Because of his leftist political involvement and of the role his works played in the subsequent history of the People's Republic of China, Lu Xun's works were banned in Taiwan until the late 1980s. He was among the early supporters of the Esperanto movement in China.

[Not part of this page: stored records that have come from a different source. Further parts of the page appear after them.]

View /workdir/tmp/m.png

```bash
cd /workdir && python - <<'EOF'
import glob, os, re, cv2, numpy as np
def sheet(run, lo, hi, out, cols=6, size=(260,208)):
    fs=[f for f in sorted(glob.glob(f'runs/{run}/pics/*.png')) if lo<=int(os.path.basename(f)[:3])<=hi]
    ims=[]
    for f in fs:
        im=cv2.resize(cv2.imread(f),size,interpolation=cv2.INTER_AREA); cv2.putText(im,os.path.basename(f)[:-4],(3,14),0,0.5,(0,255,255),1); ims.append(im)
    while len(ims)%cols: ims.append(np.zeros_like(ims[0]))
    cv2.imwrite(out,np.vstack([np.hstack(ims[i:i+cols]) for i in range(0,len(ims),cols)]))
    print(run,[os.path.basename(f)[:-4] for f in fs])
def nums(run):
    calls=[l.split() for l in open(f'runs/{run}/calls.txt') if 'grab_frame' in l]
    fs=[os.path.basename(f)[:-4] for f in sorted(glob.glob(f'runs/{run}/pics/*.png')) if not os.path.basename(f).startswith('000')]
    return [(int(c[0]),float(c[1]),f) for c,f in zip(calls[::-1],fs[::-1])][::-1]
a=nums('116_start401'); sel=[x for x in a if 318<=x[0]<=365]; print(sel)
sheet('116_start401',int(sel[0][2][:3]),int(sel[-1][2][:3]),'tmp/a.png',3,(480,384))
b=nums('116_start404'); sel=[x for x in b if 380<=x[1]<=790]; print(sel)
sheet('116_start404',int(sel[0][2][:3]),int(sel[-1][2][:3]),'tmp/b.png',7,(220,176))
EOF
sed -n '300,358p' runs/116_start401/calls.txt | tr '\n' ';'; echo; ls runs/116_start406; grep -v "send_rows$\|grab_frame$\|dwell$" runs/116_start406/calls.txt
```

Lu Xun has been described by Nobel laureate Kenzaburō Ōe as "The greatest writer Asia produced in the twentieth century."[31] Lu Xun's importance to modern Chinese literature lies in the fact that he contributed significantly to nearly every modern literary medium during his lifetime. He wrote in a clear lucid style which was to influence many generations, in stories, prose poems and essays. Lu Xun's two short story collections, Nahan (A Call to Arms or Outcry) and Panghuang (Wandering), are often taken to mark the beginning of modern Chinese literature, and are established classics. Lu Xun's translations were important in a time when Western literature was seldom read, and his literary criticisms remain acute and persuasively argued.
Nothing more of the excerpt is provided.